The fact of the purchase breathed new life into the shares. If Goldman, which controls what will happen, saw value in the preferred, surely there was value, or so some traders evidently concluded. The price, which had risen to $4 from about $2 in the months before the disclosure, has now climbed to about $9.

This has become news now because one preferred shareholder, Joseph M. Sullivan, a Sacramento accountant, took it upon himself to assure that the preferred shares had more than 300 owners of record. In December, he set up 301 separate trusts to hold his shares, each of which he said had different beneficial owners but the same trustee — himself. He demanded that the company file its financial statements with the S.E.C.

In April, a lawyer for Goldman, William G. Farrar of Sullivan & Cromwell, asked the S.E.C. to issue an order exempting the company from any need to file with the commission. The issuer of the preferred shares, he explained, was “simply a real estate investment firm with a small economic interest in 130 hotels and no employees” and Mr. Sullivan was engaging in subterfuge to force the company to resume its filings.

The S.E.C. chose to ask for public comment on the request, bringing letters of protest from a number of shareholders, including Mr. Sullivan, who told me he would disclose the identities of the beneficial holders to the S.E.C., but only if it promised not to make them public.

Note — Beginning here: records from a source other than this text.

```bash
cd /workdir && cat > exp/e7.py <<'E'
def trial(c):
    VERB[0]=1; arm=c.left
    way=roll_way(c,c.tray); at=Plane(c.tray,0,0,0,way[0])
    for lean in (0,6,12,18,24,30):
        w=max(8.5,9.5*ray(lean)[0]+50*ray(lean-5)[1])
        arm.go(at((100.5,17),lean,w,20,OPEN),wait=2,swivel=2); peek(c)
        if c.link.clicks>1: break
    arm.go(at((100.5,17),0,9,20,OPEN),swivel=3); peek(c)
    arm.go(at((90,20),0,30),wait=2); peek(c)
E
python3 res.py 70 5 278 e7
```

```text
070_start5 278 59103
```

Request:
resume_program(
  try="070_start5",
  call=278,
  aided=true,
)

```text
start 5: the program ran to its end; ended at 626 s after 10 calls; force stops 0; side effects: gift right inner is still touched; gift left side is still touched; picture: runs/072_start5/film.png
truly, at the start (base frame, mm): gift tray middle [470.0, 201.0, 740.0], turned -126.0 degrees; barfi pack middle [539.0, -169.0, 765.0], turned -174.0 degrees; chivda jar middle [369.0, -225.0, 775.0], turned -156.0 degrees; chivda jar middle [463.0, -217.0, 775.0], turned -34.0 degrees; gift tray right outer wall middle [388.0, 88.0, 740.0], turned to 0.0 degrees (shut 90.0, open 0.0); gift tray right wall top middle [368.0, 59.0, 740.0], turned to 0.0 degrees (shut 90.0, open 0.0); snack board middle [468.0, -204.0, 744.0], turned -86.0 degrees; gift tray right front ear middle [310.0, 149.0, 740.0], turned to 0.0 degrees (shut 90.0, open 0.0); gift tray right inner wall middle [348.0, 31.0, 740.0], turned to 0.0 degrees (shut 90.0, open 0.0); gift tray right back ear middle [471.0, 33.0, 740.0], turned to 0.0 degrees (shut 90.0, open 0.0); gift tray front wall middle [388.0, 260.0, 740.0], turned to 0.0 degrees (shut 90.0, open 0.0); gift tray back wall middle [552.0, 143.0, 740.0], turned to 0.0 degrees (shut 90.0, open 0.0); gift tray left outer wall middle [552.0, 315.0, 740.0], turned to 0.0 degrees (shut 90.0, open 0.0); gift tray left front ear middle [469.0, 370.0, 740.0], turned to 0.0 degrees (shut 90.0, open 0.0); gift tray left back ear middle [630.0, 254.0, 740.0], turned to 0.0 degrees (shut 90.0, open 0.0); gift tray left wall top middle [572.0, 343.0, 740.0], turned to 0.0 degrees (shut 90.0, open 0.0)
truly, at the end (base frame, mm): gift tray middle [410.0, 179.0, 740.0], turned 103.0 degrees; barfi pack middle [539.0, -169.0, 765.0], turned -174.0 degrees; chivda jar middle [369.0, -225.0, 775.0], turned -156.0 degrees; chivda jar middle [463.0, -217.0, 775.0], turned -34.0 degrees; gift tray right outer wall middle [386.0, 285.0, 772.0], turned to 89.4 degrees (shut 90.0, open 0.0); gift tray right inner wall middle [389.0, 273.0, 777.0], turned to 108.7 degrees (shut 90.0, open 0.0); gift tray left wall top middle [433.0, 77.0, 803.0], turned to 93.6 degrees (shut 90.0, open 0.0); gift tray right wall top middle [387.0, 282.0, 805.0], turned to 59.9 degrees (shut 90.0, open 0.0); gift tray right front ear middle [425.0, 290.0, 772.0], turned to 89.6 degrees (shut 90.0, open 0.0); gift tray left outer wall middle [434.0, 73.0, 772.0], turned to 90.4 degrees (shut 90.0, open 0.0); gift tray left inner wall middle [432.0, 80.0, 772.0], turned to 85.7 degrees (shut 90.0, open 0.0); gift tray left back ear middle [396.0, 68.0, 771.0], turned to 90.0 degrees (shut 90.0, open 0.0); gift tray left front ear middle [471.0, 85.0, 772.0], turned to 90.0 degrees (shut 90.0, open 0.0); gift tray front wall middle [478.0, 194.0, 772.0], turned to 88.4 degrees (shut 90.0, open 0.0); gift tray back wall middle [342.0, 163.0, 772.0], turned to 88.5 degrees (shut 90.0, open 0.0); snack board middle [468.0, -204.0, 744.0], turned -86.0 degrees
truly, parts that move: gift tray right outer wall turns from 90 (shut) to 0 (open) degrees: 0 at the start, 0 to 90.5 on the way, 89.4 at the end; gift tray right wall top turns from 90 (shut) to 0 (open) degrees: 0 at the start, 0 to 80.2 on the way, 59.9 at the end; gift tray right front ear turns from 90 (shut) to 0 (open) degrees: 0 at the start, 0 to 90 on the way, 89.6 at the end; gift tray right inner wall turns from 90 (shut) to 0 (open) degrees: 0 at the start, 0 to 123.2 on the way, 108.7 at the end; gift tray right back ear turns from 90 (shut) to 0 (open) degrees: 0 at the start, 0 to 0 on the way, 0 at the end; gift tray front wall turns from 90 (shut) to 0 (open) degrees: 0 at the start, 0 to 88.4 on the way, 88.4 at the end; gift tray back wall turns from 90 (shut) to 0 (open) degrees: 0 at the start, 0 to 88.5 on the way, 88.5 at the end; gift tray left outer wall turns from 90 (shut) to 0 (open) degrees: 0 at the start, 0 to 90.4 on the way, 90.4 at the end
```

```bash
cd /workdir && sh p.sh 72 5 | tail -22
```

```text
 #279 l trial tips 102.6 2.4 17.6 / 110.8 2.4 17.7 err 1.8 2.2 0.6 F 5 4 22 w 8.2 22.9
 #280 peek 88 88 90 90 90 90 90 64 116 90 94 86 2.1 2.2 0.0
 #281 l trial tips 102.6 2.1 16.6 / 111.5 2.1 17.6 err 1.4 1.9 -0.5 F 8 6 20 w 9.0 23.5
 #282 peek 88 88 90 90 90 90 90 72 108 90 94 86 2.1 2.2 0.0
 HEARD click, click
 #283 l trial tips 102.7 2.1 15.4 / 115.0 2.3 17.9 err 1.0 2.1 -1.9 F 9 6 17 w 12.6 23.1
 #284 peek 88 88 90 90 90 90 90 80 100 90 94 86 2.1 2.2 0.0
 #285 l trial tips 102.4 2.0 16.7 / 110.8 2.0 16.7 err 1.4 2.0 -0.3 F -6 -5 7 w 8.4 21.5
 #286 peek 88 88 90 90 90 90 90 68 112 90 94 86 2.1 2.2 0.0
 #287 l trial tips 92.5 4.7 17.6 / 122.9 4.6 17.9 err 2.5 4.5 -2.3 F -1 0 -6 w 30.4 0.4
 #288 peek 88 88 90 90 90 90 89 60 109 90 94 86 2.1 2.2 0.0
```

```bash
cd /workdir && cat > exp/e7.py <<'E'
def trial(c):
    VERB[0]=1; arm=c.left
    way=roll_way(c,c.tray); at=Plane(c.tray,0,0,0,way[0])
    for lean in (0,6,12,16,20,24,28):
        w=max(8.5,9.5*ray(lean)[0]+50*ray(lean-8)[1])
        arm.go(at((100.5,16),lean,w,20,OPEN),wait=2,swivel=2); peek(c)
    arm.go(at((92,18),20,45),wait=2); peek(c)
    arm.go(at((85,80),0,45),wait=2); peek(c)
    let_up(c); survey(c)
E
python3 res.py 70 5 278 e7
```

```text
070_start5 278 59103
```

There is no question that the level of 300 owners of record is a magic number in determining whether the company must resume filing with the S.E.C. There is no doubt that there are more than 300 beneficial owners even without counting Mr. Sullivan’s trusts. But the rules allow companies to ignore many such owners if all their shares are held at the same brokerage firm. Mr. Sullivan would like the S.E.C. to make it harder for companies to go dark and stay dark.

Even if he prevails in that, it is far from clear what he will have accomplished. Public filings would make it easier to see what was going on, but Goldman would still have all the cards and might find ways to assure that the preferred holders received little or nothing from their investment.

There is one sidelight to this that emphasizes how convoluted it can be when a company has public investors but chooses to keep the public in the dark. The company’s charter, available on its Web site, seems to say no one can buy more than 9.9 percent of the preferred shares. But the Goldman affiliate did. The rules do not apply if the company gives up its tax status as a real estate investment trust, or REIT, but nothing I could find on the Web site indicates that happened. In his letter to the S.E.C., Mr. Farrar, the lawyer for Goldman, referred to the company’s “REIT sub,” short for subsidiary, which sounds as if it is still a REIT.

Not so, Goldman assured me. The company gave up its REIT status years ago and disclosed that in financial statements that are not public.

So why did Mr. Farrar use the language he did?

“Historically it was referred to internally as the ‘REIT sub’ and we simply continued that reference,” Ms. Raphael said. “The reference is not indicative of the company’s tax status.”